Mas ainda não foi desta que os media passaram para a tutela do Ministério da Economia – e esse, sim, é o passo que, em algum momento, a democracia terá de dar. Todos o sabemos: os órgãos de comunicação social têm especificidades. Mas o seu grau de especificidade é cada vez menos relevante se comparado com os de uma série de outros sectores da economia, da energia ao turismo, do pequeno comércio à indústria. E, com ou sem RTP e RDP, trata-se igualmente de matéria de natureza económica, não de natureza política.
Para seu próprio bem, e para o bem dos seus consumidores, os media deixarão um dia de ser “especiais”. Nessa altura, serão menos regulados e cometerão talvez mais excessos. Mas serão também mais livres – e, inevitavelmente, deixar-se-ão influenciar menos pela lógica partidarista da nossa vida pública. Cabe a Jorge Lacão provar que se pode “evoluir na continuidade”. Uma gestão da pasta à Santos Silva apenas reforçará o problema.

CRÓNICA DE TV ("Crónica TV"). Diário de Notícias, 29 de Outubro de 2009

publicado por JN às 17:42

27 Outubro 2009

É sempre assim: instala-se a recessão económica e as pessoas passam de imediato a ver mais televisão, um entretenimento barato e exercido no conforto do lar, essa fortaleza a que nunca falta pelo menos alguma capacidade para blindar-nos do inimigo lá fora. Ainda esta semana Roma Khanna, presidente da Universal Networks International, uma das referências mundiais no mercado da TV por subscrição, o dizia, regozijando-se com a subida do número de clientes: “Perante o aumento do custo de vida, a opção pelo entretenimento em casa, com a família e os amigos, tornou-se mais atraente.”

Daí que não seja fácil entender a entrevistada dada aqui há uns dias, ao Correio da Manhã, por Manoel Carlos, autor da telenovela da SIC Viver a Vida. Dizia ele, em tom pesaroso: “Hoje, com a Internet, já ninguém sai de casa.” Ora, eu pergunto-me se, aos 76 anos, e depois de mais de 30 a escrever telenovelas, Manoel Carlos ainda não percebeu o segredo do sucesso do seu negócio.
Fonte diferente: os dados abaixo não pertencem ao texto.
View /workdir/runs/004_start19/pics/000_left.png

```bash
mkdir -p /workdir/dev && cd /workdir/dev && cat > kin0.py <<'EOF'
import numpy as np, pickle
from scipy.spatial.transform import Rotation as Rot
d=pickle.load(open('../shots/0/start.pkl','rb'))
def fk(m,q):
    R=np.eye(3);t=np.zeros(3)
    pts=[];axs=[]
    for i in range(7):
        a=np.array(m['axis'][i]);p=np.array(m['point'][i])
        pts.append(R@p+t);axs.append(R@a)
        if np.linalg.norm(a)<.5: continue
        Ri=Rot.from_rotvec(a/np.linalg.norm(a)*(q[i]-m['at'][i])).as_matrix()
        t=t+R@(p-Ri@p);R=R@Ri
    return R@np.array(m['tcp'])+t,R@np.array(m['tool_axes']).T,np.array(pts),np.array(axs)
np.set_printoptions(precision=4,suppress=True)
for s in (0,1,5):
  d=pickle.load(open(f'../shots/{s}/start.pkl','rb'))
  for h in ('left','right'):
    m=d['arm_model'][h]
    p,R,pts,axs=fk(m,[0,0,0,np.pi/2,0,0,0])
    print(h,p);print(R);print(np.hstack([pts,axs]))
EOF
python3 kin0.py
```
Quanto mais gente pobre (ou com medo da pobreza) existir, mais gente estará a ver televisão – e, quanto mais gente pobre estiver a ver televisão, mais gente haverá para prender durante horas ao ecrã, ao longo das intermináveis maratonas de telenovelas em que as estações comerciais portuguesas e brasileiras baseiam o seu primetime.
Felizmente, o futuro não passa por aqui. Mas, enquanto durar o presente, talvez não ficasse mal pelo menos algum decoro.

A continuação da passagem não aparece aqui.